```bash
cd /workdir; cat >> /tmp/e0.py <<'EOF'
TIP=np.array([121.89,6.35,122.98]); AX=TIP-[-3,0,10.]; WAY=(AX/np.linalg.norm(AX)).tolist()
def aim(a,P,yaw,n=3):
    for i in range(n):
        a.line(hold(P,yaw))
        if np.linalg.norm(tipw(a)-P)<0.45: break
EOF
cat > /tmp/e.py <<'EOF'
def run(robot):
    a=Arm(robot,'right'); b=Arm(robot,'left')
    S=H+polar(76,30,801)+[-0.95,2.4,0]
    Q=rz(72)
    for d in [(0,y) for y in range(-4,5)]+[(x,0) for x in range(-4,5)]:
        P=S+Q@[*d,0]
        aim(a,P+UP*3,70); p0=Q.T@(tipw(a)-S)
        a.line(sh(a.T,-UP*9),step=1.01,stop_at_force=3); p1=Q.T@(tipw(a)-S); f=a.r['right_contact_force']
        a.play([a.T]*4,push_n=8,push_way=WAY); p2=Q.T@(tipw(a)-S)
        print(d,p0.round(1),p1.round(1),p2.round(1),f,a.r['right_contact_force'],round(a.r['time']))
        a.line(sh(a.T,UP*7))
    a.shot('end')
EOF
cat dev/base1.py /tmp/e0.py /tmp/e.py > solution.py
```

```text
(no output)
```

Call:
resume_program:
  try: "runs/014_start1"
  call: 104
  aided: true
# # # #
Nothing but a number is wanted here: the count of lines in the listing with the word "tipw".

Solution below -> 4